Lucinda Carney, CEO and Founder of Actus Software, discusses the importance of reassessing employee engagement strategies for a virtual workforce
Do you feel motivated and engaged to be part of your organisation in the past year? Or perhaps, has an abrupt shift to remote working left you feeling more disconnected than ever before? It may not have been the sort of wake-up call we all expected, but businesses everywhere should be using this transition period into a virtual and hybrid workforce as an opportunity to reassess their employee engagement strategies. In a remote environment, we must ask ourselves, how does this sudden change impact the visibility, development and internal mobility of key staff? And, as we reimagine the workforce of tomorrow, should we be considering opportunities for internal mobility as one of the most important tools for keeping our employees motivated?
Are your employees engaged with their role?
According to our recent research, an average of 1 in 4 new hires leave an organisation within the first 6 months. The reasons for this boil down to several areas; the role was not what they expected; they didn’t agree with the company culture; they didn’t work well with their colleagues or they saw no path for progression. The reality is that external recruitment has become far too regular and ingrained into the organisational culture that there is a real lack of established systems for internal development. As a result, leaders end up retaining expensive, yet unmotivated new hires. At the same time, existing employees can become easily unfocused if their skills are not being acknowledged, thus creating retention issues propelled further by companies hiring from competitors and vice versa.

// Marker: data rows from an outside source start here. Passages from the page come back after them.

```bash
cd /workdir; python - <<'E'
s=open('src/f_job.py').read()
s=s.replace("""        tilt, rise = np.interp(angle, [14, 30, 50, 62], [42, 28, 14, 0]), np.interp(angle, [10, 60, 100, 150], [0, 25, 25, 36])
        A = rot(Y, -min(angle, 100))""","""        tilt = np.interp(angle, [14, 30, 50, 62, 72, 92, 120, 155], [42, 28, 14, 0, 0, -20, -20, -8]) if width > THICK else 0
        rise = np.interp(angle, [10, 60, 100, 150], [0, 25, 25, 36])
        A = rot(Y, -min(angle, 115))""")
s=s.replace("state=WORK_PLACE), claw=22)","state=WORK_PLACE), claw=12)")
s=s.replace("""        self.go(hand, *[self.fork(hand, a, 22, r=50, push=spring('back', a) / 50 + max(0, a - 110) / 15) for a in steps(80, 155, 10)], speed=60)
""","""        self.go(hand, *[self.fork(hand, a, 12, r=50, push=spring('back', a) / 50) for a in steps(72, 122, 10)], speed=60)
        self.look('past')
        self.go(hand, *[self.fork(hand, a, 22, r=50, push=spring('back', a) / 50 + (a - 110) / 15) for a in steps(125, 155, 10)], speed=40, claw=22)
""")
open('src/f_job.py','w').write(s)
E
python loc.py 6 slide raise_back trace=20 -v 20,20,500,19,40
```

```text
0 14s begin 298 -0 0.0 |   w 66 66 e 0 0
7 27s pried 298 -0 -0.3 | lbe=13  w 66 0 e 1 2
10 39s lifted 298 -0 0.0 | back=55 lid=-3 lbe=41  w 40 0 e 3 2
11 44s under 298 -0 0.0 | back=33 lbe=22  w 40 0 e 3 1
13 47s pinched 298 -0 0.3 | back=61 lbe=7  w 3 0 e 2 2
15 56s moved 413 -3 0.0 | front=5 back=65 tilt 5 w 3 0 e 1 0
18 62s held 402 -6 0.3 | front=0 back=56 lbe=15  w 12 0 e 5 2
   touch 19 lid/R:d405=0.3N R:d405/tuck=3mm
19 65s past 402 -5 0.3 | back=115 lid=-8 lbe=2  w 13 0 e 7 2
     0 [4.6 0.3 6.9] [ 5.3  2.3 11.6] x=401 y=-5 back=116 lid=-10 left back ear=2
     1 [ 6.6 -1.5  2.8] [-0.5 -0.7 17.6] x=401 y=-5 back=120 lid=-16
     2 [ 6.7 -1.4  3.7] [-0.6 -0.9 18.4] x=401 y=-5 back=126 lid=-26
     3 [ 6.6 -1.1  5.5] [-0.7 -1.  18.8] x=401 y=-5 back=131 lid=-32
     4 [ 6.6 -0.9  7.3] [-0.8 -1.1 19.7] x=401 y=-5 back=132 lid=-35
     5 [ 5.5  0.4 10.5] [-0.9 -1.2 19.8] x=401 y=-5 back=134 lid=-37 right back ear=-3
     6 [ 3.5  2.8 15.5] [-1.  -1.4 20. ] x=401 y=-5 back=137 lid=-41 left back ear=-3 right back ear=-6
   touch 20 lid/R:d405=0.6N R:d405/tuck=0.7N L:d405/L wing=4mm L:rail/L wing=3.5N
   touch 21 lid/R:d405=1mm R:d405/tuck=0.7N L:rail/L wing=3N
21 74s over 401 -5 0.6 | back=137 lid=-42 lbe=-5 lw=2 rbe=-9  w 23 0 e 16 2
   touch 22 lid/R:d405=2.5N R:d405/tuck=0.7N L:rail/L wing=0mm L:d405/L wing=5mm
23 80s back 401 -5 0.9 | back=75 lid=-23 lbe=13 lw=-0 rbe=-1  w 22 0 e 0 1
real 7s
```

If a silver lining can be found, the shift to a virtual workplace reignited the need to look deeper at the existing talent within our companies. With ‘hidden’ skills directly under our noise, we must now learn how to encourage and retain this talent.
Putting talent management first
It seems that too many businesses look elsewhere to fill new vacancies, so much so that fewer than 1 in 20 organisations initially look internally when filling a new position. From the off, this ignores that one of the best paths to motivating employees is to allow them to test themselves in new roles within the organisation they’re already working for. Think about the time and money spent putting into hiring and developing employees, this will only be wasted if they decide to leave an organisation to receive their desired training elsewhere.
So, to increase engagement from employees, we must highlight the role of talent management, especially surrounding internal mobility, performance management and employee development. If employees see they have an opportunity to grow and learn new skills within their organisation, naturally, they’re more likely to stay in order to do so.
Adopting a transparent approach
These are trying times, and the face-to-face interaction of the office has suddenly been replaced by back-to-back video calls and the dreaded Zoom fatigue. As such, direct visibility which often ignites enthusiasm is more difficult to achieve than ever. As a result, it’s easy to make employees feel pigeonholed within certain teams, divisions, roles or functions, without having the opportunity to show what they might be able to contribute elsewhere.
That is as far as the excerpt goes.